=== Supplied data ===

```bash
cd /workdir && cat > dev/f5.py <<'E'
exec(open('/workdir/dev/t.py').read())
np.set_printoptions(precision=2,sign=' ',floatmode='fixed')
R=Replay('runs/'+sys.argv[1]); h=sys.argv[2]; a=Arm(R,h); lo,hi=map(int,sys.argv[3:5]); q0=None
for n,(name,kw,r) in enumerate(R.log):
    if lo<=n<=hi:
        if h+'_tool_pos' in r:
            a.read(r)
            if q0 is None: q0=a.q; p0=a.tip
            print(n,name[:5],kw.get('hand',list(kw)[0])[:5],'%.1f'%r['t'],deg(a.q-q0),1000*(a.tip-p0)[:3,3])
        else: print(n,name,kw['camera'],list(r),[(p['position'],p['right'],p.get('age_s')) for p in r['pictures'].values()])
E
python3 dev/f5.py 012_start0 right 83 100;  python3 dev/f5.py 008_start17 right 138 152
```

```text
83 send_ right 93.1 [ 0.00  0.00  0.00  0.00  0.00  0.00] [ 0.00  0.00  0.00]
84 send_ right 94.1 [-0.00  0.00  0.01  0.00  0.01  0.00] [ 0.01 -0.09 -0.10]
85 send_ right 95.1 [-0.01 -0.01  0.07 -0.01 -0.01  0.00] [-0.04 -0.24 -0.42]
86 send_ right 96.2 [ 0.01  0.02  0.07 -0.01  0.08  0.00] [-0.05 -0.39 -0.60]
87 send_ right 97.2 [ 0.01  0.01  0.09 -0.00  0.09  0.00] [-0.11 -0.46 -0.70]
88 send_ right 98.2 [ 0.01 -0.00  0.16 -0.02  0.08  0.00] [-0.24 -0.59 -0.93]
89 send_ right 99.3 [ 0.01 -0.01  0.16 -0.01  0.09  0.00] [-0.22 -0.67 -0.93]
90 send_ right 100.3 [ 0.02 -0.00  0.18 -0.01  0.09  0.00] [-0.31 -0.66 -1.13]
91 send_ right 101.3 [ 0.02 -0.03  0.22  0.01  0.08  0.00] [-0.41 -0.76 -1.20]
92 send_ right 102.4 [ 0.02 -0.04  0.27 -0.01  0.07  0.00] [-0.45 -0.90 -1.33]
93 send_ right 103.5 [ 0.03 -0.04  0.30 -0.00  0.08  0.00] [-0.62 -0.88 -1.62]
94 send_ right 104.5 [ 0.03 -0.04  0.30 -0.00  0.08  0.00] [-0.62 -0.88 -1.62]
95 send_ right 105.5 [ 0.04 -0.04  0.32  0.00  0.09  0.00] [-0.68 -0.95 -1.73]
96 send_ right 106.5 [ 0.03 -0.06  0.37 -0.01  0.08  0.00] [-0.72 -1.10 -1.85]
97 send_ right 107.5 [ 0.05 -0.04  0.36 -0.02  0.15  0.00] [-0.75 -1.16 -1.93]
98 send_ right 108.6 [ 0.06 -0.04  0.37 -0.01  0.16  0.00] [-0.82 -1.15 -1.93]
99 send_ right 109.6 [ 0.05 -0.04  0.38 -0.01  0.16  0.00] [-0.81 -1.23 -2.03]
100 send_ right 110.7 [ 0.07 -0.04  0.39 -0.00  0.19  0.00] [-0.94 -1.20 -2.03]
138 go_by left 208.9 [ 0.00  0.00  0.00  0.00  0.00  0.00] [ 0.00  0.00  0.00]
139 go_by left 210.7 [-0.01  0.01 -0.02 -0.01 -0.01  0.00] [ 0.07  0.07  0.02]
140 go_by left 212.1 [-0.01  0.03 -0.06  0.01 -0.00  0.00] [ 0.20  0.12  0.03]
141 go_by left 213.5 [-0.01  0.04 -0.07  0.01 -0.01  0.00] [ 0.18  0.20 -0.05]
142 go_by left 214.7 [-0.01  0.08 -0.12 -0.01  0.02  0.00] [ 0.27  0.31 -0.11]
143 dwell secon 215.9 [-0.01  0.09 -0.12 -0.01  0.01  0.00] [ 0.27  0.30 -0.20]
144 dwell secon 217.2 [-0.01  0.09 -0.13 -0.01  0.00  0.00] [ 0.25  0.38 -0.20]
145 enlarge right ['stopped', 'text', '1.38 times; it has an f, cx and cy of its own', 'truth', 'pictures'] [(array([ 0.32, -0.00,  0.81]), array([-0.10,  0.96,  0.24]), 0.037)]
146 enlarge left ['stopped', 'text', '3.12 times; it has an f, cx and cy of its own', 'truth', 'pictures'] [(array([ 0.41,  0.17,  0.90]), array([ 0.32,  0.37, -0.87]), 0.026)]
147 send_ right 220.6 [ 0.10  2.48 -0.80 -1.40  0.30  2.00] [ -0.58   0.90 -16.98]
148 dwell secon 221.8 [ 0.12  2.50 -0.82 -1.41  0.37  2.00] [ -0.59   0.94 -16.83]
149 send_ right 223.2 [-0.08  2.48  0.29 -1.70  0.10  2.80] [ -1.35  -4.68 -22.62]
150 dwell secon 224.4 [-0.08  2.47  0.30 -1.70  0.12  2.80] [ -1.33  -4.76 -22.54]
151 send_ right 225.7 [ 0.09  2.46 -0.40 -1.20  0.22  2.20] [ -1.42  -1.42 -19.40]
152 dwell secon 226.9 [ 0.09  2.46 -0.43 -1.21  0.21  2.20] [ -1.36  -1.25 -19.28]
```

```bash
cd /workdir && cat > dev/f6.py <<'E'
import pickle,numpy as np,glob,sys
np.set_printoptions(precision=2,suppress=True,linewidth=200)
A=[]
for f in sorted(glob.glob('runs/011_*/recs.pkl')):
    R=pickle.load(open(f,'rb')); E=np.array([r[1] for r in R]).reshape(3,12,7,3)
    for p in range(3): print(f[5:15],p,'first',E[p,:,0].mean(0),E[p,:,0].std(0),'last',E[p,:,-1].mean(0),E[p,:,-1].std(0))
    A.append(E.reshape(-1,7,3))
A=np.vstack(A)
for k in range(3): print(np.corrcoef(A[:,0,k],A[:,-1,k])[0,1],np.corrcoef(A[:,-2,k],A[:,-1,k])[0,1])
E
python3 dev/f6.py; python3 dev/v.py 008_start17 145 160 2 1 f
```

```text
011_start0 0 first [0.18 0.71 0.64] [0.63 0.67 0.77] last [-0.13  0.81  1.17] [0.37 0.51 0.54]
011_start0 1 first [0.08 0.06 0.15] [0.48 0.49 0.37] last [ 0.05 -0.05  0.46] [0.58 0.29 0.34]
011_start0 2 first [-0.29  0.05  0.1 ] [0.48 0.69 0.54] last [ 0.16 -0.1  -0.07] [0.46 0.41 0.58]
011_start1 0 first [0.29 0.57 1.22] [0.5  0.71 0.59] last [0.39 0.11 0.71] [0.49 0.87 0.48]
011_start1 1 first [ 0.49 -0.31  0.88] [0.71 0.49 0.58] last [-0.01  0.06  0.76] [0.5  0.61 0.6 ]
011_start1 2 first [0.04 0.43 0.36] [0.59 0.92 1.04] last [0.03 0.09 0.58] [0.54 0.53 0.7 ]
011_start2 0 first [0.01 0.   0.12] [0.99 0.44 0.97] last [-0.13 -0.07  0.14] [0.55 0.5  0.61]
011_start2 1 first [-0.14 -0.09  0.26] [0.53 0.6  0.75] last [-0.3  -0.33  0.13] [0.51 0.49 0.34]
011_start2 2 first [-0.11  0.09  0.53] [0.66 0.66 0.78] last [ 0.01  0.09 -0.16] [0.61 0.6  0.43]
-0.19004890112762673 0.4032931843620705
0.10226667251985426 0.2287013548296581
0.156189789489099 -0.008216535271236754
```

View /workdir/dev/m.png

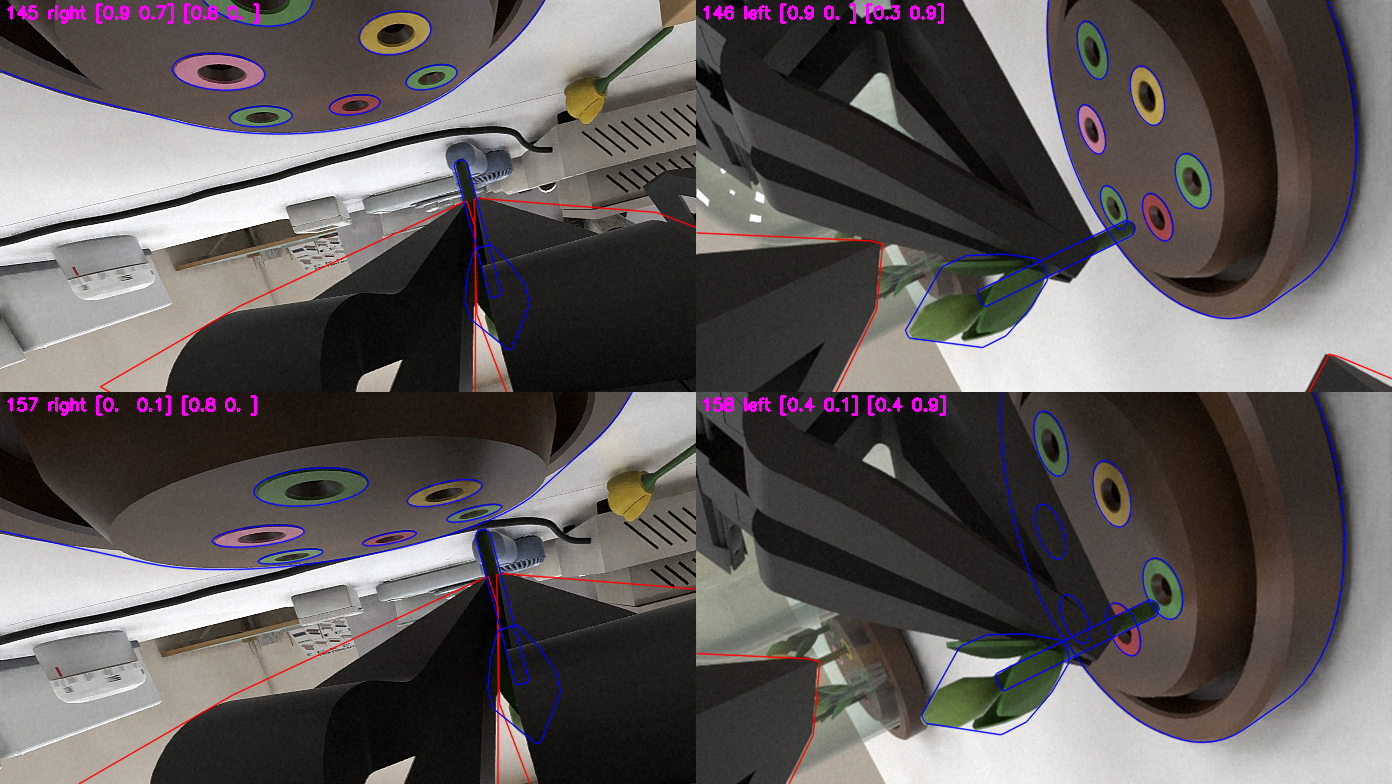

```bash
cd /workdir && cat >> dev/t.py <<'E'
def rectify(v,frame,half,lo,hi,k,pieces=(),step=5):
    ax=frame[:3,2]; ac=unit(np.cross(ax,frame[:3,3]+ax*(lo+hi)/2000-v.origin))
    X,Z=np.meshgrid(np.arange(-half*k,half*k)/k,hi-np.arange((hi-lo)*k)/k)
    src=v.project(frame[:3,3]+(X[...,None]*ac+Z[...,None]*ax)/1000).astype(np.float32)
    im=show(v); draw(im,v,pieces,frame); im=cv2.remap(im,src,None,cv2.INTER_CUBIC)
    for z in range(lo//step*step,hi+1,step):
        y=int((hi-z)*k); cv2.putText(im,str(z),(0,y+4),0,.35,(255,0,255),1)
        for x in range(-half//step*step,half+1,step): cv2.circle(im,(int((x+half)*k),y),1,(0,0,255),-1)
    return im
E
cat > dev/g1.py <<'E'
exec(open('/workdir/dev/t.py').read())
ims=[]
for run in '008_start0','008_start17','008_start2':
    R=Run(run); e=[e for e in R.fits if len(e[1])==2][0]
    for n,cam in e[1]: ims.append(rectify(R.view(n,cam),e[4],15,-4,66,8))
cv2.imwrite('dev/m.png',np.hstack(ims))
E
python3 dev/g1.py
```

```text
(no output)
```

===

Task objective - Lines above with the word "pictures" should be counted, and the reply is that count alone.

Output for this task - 3